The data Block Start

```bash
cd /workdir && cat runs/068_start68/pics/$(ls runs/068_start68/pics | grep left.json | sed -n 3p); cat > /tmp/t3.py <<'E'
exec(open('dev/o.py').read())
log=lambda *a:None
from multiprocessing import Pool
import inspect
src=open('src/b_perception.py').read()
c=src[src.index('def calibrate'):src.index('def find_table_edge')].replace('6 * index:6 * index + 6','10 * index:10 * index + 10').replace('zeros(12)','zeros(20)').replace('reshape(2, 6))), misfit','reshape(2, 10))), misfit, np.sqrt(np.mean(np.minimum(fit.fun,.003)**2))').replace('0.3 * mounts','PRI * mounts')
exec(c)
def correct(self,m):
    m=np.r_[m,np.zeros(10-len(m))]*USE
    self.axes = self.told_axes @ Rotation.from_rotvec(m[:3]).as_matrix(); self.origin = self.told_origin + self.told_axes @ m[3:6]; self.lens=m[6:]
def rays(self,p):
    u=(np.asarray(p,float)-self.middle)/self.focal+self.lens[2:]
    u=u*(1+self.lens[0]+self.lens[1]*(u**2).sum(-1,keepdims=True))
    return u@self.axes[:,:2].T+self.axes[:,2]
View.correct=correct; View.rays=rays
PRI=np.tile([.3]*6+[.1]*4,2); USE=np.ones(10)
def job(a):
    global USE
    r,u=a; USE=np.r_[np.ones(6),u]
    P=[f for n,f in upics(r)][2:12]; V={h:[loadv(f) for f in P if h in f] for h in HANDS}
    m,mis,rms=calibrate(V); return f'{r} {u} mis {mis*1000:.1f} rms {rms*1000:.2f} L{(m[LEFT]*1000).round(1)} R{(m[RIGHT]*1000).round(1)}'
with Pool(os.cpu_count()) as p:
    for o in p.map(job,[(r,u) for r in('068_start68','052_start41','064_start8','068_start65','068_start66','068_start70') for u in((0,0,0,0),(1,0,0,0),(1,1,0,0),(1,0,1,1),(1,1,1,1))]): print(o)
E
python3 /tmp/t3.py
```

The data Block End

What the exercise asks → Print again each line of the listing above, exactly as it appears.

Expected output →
```bash
cd /workdir && cat runs/068_start68/pics/$(ls runs/068_start68/pics | grep left.json | sed -n 3p); cat > /tmp/t3.py <<'E'
exec(open('dev/o.py').read())
log=lambda *a:None
from multiprocessing import Pool
import inspect
src=open('src/b_perception.py').read()
c=src[src.index('def calibrate'):src.index('def find_table_edge')].replace('6 * index:6 * index + 6','10 * index:10 * index + 10').replace('zeros(12)','zeros(20)').replace('reshape(2, 6))), misfit','reshape(2, 10))), misfit, np.sqrt(np.mean(np.minimum(fit.fun,.003)**2))').replace('0.3 * mounts','PRI * mounts')
exec(c)
def correct(self,m):
    m=np.r_[m,np.zeros(10-len(m))]*USE
    self.axes = self.told_axes @ Rotation.from_rotvec(m[:3]).as_matrix(); self.origin = self.told_origin + self.told_axes @ m[3:6]; self.lens=m[6:]
def rays(self,p):
    u=(np.asarray(p,float)-self.middle)/self.focal+self.lens[2:]
    u=u*(1+self.lens[0]+self.lens[1]*(u**2).sum(-1,keepdims=True))
    return u@self.axes[:,:2].T+self.axes[:,2]
View.correct=correct; View.rays=rays
PRI=np.tile([.3]*6+[.1]*4,2); USE=np.ones(10)
def job(a):
    global USE
    r,u=a; USE=np.r_[np.ones(6),u]
    P=[f for n,f in upics(r)][2:12]; V={h:[loadv(f) for f in P if h in f] for h in HANDS}
    m,mis,rms=calibrate(V); return f'{r} {u} mis {mis*1000:.1f} rms {rms*1000:.2f} L{(m[LEFT]*1000).round(1)} R{(m[RIGHT]*1000).round(1)}'
with Pool(os.cpu_count()) as p:
    for o in p.map(job,[(r,u) for r in('068_start68','052_start41','064_start8','068_start65','068_start66','068_start70') for u in((0,0,0,0),(1,0,0,0),(1,1,0,0),(1,0,1,1),(1,1,1,1))]): print(o)
E
python3 /tmp/t3.py
```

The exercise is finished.